First year eligible Total room as of Jan 1, 2026 Total room as of Jan 1, 2027
2009 or earlier $102,000 $109,000
2010 $97,000 $104,000
2011 $92,000 $99,000
2012 $87,000 $94,000
2013 $82,000 $89,000
2014 $76,500 $83,500
2015 $71,000 $78,000
2016 $61,000 $68,000
2017 $55,500 $62,500
2018 $50,000 $57,000
2019 $44,500 $51,500
2020 $38,500 $45,500
2021 $32,500 $39,500
2022 $26,500 $33,500
2023 $20,500 $27,500
2024 $14,000 $21,000
2025 $7,000 $14,000
2026 $7,000 $14,000

Your unused room = total room above − total lifetime contributions + total lifetime withdrawals made before Jan 1, 2026


Step-by-step: calculating your exact available room today

Step 1: Get the CRA My Account figure

Log in → “TFSA”“Contribution room”

This is your room as of January 1, 2026. It includes:

  • All prior year annual limits
  • All withdrawals made in 2025 and earlier (reopened Jan 1, 2026)
  • Minus all contributions reported through December 31, 2025

Step 2: Subtract 2026 contributions

Add up every deposit you have made to any TFSA account in 2026 (from January 1 through today). Subtract this total from the CRA figure.

Step 3: Do NOT add 2026 withdrawals

Any withdrawals you made in 2026 do not reopen until January 1, 2027. Do not count them as available room this year.

Worked example

Item Amount
CRA My Account room (Jan 1, 2026) $22,500
2026 contributions to date (April) −$7,000
2026 withdrawals (irrelevant until Jan 2027) $0
Your remaining 2026 room $15,500

Why CRA’s number may not match your expectations

Scenario What happens
You contributed in early 2026 Not in CRA’s Jan 1 figure — you must subtract manually
You withdrew in 2025 Already included in CRA’s figure (room re-opened Jan 1, 2026)
You transferred TFSA incorrectly (withdrew & re-deposited) Treated as contribution; reduces your room immediately
Your institution just opened your TFSA May not be reported to CRA yet — minor lag
You are a new permanent resident Room accumulates from the year you became a Canadian resident, not from 2009

What if you have multiple TFSAs?

Your room is shared across all TFSAs at all institutions. To verify you are not over-contributing:

  1. Log into each institution holding a TFSA
  2. Check your year-to-date contribution total for each account
  3. Sum all contributions across all accounts
  4. Subtract from your CRA room figure

Most institutions do not automatically prevent over-contributions because they cannot see your other accounts.
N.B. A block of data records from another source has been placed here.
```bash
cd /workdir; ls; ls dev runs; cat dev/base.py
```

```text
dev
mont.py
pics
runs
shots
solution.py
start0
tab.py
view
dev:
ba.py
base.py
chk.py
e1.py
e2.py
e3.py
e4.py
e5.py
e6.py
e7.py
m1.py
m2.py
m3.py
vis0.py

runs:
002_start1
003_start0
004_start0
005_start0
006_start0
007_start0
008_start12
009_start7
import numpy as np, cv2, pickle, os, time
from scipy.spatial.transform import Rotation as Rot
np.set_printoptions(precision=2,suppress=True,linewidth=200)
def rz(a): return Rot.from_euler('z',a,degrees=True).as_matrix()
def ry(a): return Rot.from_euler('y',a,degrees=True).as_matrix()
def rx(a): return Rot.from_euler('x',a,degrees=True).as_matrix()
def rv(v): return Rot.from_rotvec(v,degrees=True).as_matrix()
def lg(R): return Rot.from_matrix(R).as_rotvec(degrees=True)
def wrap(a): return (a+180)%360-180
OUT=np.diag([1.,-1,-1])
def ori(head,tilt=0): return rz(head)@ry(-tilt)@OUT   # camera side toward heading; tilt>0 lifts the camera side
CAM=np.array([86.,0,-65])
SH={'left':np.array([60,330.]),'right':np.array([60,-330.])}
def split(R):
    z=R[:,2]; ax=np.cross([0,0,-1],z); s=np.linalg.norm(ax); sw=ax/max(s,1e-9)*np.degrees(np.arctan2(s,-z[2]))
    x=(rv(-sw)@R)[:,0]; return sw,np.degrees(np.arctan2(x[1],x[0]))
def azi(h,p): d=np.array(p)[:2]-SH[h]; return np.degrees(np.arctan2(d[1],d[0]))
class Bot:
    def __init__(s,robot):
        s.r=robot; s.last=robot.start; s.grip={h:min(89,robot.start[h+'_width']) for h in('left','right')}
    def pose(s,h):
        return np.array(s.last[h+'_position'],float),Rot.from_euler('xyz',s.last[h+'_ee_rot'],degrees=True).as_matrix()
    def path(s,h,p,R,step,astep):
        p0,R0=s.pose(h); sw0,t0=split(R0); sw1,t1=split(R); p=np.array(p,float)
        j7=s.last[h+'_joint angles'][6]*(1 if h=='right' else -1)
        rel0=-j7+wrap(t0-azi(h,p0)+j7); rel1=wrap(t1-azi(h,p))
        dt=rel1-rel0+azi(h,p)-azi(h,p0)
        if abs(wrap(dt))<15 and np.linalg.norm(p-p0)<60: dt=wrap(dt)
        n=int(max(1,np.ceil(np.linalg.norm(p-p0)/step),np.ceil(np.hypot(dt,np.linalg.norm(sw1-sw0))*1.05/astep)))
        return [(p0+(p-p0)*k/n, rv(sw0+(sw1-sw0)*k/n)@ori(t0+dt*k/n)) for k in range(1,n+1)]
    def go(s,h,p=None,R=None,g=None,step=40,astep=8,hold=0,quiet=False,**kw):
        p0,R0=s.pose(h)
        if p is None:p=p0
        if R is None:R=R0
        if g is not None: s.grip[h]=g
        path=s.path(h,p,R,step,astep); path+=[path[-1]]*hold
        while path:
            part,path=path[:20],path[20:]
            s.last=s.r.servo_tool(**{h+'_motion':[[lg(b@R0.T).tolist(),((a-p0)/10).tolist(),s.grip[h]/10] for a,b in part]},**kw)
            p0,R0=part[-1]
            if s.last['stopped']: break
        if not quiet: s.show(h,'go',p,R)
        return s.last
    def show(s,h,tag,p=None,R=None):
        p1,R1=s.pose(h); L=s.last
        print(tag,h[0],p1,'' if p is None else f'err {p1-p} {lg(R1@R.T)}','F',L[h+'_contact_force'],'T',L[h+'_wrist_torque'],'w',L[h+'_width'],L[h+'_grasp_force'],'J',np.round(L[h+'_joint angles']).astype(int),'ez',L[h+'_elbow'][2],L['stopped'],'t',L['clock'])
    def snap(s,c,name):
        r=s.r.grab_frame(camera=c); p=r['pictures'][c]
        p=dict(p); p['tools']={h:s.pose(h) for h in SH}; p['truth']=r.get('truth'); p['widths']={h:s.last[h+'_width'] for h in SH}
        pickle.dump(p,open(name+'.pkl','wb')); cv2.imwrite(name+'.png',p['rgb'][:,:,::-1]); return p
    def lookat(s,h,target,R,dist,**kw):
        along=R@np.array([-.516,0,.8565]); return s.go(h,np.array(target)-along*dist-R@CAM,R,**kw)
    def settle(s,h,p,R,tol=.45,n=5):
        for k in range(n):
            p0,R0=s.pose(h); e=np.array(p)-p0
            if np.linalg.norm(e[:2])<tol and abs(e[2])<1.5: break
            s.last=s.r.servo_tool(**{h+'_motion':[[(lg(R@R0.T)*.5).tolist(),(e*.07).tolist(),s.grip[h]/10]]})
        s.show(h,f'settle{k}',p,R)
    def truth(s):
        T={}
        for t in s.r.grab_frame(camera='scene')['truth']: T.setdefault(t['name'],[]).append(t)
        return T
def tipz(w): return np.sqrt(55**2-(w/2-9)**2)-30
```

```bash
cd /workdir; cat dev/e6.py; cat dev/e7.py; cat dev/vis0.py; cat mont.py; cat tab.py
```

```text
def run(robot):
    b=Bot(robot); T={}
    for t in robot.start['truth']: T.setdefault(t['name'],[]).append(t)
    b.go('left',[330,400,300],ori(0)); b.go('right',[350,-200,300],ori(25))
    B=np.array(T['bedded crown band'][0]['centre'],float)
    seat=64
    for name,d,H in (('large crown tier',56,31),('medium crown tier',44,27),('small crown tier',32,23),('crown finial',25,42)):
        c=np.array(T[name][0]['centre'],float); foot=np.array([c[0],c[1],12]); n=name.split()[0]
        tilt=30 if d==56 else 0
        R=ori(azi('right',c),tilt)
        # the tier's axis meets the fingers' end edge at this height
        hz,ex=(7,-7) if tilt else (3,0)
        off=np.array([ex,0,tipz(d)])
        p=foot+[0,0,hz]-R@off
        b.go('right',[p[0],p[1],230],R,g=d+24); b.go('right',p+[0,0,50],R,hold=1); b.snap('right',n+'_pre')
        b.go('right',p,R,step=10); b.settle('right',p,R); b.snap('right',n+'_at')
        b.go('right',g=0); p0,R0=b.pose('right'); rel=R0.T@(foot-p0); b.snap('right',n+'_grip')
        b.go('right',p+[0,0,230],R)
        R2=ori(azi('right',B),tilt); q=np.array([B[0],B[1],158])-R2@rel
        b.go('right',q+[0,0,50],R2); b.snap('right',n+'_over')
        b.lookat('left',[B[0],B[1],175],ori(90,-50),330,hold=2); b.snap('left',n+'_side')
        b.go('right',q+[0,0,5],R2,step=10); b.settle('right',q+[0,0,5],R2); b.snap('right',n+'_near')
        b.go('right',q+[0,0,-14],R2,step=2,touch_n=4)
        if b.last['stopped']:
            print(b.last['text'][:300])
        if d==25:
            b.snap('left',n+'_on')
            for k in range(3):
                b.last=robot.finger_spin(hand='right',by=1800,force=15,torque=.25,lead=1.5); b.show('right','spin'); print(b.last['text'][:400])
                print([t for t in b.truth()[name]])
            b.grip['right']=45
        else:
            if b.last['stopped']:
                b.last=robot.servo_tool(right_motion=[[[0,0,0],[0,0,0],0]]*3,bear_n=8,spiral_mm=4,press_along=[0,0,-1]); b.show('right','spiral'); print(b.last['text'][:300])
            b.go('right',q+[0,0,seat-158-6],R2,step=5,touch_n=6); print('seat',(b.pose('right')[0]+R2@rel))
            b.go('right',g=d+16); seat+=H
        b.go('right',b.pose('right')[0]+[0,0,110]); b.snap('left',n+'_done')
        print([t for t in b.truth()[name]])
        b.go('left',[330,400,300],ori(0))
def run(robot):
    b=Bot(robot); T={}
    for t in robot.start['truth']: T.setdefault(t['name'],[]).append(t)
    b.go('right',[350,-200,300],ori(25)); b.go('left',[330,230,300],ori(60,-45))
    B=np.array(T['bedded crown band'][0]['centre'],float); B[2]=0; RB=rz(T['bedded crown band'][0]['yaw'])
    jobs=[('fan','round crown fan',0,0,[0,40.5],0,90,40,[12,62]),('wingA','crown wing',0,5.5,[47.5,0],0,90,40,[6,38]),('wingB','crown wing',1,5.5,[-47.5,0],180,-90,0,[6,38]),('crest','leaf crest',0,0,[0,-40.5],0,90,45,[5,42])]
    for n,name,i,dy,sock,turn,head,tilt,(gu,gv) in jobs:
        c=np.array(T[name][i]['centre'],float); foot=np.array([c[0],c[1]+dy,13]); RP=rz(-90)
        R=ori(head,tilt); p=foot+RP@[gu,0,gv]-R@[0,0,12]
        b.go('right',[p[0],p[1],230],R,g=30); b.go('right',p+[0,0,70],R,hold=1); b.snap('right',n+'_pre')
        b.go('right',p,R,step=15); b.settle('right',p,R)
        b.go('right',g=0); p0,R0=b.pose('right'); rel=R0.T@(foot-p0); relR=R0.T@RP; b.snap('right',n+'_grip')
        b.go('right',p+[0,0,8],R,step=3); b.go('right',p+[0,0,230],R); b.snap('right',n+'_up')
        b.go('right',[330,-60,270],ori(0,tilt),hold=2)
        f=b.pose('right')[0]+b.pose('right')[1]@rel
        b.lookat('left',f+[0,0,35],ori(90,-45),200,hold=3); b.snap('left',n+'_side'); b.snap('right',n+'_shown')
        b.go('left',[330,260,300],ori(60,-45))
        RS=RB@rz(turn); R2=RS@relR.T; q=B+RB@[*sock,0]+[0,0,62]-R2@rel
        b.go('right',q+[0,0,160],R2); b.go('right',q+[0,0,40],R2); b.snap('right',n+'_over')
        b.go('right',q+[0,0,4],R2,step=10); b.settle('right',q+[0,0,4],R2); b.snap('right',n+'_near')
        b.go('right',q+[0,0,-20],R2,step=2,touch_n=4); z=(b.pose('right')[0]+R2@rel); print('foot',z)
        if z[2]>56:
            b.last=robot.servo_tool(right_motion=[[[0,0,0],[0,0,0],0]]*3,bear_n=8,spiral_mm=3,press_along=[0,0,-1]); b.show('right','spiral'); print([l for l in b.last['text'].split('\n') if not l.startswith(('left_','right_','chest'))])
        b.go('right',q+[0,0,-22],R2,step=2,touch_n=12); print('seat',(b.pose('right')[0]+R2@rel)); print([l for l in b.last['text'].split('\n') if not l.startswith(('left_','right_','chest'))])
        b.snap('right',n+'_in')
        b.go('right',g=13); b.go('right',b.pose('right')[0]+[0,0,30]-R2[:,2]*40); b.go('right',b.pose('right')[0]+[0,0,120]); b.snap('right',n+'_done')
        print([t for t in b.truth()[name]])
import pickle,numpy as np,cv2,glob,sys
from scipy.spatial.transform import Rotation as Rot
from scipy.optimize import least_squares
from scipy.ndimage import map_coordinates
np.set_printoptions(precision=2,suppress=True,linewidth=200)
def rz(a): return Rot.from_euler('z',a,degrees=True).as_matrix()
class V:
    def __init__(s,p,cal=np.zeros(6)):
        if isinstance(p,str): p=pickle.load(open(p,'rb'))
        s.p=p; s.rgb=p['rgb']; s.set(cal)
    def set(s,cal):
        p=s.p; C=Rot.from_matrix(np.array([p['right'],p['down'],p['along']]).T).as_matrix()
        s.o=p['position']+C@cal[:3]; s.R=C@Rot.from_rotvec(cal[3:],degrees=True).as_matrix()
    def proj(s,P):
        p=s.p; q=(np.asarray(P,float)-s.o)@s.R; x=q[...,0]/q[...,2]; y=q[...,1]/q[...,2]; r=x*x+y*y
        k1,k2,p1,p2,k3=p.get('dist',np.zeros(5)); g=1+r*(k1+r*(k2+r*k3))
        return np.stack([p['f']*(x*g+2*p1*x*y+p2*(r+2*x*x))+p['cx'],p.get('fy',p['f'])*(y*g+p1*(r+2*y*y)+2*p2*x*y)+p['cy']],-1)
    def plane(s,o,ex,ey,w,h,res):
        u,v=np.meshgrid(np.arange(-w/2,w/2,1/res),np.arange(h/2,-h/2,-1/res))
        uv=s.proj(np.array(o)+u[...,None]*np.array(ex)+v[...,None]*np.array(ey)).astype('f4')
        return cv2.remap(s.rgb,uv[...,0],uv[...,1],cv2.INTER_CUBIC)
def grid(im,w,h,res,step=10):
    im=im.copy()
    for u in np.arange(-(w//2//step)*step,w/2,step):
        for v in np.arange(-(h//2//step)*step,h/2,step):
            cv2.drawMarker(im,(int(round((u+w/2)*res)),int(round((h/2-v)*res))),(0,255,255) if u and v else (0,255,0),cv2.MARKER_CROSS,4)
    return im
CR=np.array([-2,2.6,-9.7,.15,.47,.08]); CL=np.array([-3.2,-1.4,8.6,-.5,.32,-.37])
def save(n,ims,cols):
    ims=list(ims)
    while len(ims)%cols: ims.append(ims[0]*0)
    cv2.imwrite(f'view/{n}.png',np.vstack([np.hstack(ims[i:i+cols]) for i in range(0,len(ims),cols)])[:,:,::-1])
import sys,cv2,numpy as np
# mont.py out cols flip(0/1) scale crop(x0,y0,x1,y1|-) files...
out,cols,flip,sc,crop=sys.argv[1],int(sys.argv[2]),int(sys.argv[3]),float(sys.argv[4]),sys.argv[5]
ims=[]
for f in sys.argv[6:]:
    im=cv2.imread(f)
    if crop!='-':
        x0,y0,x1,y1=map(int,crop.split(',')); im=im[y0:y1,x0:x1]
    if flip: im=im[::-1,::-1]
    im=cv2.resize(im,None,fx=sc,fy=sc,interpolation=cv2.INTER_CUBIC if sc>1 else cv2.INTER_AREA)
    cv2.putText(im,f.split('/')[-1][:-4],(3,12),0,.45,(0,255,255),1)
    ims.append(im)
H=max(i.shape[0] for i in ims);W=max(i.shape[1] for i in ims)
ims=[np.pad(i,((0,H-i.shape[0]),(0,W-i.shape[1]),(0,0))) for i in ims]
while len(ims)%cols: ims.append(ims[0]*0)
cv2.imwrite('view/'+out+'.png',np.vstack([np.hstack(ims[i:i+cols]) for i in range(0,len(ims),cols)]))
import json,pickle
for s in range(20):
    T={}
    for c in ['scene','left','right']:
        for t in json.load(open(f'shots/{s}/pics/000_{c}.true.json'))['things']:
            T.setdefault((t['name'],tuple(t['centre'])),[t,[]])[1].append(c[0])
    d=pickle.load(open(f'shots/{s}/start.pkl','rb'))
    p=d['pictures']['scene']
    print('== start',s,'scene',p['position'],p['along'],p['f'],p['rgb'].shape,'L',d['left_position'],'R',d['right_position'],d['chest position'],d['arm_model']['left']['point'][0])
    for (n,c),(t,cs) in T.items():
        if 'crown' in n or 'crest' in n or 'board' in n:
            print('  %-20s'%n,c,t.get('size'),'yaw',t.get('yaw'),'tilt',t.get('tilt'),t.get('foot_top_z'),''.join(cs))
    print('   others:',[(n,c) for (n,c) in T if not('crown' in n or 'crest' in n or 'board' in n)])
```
Signs you may have used up your TFSA room

  • CRA My Account shows $0 or a small positive number
  • You have been contributing the maximum every year since becoming eligible
  • You recently moved money out of one TFSA and back into another without doing a direct transfer

If you suspect you are near your limit, stop contributing until you verify exactly how much room remains. The 1% monthly penalty applies to every month you remain over-contributed.